The cylinder is sealed and goes out in a half-peeled foil sleeve over the counter to the eater. The first bite breaks the tortilla, hot and slightly chewy, and inside the rice is dry enough to read separately while the beans are wet and creamy against it. The crema and the guacamole arrive as cool counterpoints to the warmed meat, and the salsa carries an acid pulse a beat behind the chew. The foil stays in the hand the whole way through, peeled down two inches at a time as the cylinder shrinks, and the last three inches are eaten faster because the bottom seam is finally weakening despite all the foil and the rice and the rolling can do.

The Mission grammar is specific. Super means the works: rice, beans, meat, cheese, salsa, sour cream, guacamole, all in. Regular drops the sour cream and the guacamole; vegetarian drops the meat. The protein order runs carne asada, al pastor, carnitas, pollo, lengua, suadero, chile relleno; the protein is chosen first and the rest of the build follows. Bean choice is a pinto or black call. Salsa choice is roja, verde, or pico, sometimes all three. The taqueria walls run with mural-style menu boards in Spanish, the line stays steady on weekday lunches, and the foil-wrapped cylinders come across the counter in unbroken sequence for the duration of service.

The variations are mostly fillings or a regional fork. The wet burrito sets the cylinder in a baking dish and ladles enchilada sauce and melted cheese over the outside, turning it knife-and-fork. The breakfast burrito swaps the proteins for chorizo and egg and potato. The California burrito, down the coast in San Diego, adds french fries inside the wrap and is a separate sandwich in its own right rather than a Mission variant. The chimichanga is a deep-fried burrito and a different cooking technique.
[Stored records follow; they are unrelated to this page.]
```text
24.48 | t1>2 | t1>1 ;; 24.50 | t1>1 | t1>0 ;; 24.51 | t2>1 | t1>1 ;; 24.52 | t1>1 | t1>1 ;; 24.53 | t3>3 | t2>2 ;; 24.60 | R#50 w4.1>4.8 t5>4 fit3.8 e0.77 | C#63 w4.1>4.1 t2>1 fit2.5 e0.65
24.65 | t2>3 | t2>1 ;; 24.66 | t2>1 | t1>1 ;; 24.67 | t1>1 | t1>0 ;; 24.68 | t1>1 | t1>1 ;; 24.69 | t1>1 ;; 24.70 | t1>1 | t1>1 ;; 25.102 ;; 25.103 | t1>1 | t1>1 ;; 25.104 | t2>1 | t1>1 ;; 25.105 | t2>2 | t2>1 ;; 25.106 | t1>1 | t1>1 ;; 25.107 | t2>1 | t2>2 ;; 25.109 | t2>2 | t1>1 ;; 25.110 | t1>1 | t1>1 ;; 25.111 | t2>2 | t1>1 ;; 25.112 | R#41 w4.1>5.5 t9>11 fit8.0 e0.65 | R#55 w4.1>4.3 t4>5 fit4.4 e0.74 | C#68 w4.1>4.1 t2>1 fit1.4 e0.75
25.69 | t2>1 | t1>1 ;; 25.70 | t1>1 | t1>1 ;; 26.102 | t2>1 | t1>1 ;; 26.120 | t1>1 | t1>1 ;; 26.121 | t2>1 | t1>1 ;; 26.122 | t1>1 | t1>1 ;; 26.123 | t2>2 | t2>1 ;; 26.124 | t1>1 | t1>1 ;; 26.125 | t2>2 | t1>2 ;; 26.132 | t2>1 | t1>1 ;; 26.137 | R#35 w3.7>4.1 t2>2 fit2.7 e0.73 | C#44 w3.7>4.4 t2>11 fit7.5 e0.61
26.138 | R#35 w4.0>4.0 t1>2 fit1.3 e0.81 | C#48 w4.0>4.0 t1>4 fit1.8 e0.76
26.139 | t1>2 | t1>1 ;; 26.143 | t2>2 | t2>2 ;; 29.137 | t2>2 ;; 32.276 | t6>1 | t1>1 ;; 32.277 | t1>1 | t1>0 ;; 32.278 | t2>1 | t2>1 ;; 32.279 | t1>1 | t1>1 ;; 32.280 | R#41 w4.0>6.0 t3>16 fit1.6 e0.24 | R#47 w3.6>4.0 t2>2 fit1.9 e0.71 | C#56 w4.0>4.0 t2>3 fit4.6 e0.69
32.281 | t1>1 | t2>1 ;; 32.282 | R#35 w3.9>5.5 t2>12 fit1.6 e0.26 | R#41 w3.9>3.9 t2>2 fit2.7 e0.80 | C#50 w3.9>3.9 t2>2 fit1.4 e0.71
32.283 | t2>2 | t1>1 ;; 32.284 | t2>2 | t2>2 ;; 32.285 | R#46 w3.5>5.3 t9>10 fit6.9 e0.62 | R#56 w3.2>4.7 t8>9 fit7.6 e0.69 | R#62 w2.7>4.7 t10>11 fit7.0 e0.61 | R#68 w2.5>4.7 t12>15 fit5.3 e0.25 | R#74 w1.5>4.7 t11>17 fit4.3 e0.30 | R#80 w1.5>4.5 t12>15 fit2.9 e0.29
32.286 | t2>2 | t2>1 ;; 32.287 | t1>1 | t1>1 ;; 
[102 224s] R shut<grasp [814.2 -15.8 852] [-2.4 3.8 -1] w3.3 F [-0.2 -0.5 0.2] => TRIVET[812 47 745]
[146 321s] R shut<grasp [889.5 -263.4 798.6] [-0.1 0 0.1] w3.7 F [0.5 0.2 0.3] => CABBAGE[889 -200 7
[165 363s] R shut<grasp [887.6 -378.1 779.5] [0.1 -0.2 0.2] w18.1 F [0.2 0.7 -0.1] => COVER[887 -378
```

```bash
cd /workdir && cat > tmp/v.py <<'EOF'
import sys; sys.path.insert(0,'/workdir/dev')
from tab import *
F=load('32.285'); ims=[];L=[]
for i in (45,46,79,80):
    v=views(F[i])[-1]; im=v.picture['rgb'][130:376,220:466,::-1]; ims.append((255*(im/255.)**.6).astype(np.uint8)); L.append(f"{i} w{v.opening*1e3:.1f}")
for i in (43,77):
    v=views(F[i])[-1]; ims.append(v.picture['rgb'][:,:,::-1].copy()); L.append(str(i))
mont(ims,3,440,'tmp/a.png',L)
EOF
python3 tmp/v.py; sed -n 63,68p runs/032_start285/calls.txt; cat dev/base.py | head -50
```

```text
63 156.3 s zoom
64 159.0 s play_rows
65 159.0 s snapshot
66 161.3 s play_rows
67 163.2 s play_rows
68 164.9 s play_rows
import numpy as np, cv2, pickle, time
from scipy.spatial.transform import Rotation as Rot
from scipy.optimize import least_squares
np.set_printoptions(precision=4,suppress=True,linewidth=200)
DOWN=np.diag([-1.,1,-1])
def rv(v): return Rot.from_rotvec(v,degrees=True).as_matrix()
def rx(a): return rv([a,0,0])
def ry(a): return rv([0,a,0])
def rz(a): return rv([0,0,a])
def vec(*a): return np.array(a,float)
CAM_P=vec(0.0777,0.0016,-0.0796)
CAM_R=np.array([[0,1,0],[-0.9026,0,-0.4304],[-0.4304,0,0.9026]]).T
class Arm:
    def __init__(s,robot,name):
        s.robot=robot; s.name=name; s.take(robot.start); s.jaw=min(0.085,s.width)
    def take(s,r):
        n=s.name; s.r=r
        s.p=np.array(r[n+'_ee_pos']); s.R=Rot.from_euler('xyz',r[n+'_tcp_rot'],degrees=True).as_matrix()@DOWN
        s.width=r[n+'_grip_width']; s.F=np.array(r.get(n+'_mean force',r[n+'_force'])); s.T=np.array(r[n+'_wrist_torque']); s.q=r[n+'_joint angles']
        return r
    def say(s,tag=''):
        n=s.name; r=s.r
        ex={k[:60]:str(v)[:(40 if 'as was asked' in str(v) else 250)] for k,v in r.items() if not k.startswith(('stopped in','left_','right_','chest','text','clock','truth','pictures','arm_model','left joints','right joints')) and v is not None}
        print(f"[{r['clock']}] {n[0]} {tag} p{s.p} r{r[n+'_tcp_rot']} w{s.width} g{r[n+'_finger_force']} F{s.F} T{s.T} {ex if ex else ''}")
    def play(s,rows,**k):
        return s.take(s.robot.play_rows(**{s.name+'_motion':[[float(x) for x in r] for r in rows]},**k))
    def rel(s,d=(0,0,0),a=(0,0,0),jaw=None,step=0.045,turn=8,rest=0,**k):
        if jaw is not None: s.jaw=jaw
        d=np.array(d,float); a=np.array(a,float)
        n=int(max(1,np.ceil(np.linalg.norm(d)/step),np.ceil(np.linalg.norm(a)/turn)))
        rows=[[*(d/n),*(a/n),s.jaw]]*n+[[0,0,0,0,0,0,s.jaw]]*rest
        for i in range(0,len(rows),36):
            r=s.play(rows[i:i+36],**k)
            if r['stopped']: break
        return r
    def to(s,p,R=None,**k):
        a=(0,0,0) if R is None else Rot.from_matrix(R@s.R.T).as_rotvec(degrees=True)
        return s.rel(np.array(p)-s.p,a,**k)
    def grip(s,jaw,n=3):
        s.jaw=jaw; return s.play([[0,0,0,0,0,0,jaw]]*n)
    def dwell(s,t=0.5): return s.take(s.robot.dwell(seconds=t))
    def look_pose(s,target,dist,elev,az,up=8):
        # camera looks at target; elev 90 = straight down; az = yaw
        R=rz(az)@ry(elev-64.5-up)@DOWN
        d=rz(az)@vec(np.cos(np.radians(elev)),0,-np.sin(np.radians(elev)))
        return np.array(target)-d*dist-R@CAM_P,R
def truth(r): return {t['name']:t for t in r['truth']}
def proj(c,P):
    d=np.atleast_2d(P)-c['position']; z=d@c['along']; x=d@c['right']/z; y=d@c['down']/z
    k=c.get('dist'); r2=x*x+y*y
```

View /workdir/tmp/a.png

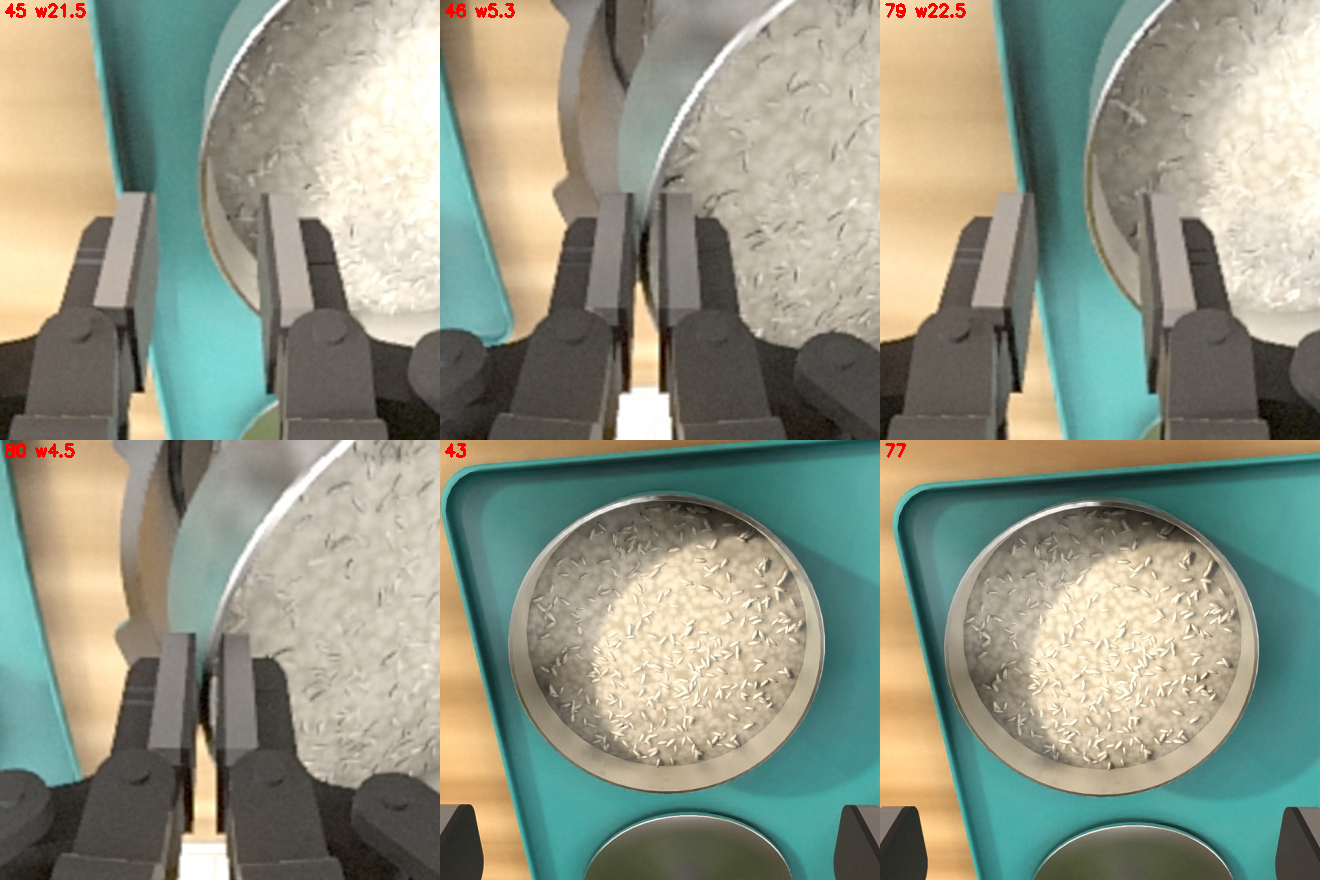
The closest siblings are the torta on a roll and the quesadilla on a folded tortilla, both Mexican-American hand foods that solve the portability problem with different breads.

Origin and history

The contested origin in the Mission District traces to two shops on Twenty-Fourth Street. Febronio Ontiveros, owner of El Faro on Folsom and Twentieth, is credited in the standard account with selling the first oversized rice-and-bean burrito to a group of San Francisco firefighters on September 26, 1961, using two six-inch tortillas joined together before the larger single tortillas were specially produced. Raul and Micaela Duran, who converted their meat market on the corner of Valencia and Sixteenth into Taqueria La Cumbre in 1972, claim the format from September 29, 1969. Neither claim is independently documented in contemporary print, and the form likely emerged across multiple Mission taquerias in the same decade.

What is documented is the spread. The Mission burrito format moved out of the neighborhood in the 1980s and 1990s with the growth of shops like El Farolito and the founding of the national chain Chipotle by Steve Ells in Denver in 1993, which adopted the Mission build directly after Ells worked in San Francisco. The taquerias of the Mission have continued to define the standard, and the San Francisco Chronicle and the local food press have run a continuous low-grade debate about which shop builds the canonical version since at least the early 1990s.

The Mission District itself has gentrified hard since the 2000s, and rents have closed several of the older taquerias while the form has spread nationally. La Cumbre on Valencia and Sixteenth still operates at the address the Durans converted in 1972, and El Faro closed at the end of January 2018 after fifty-six years on Folsom Street.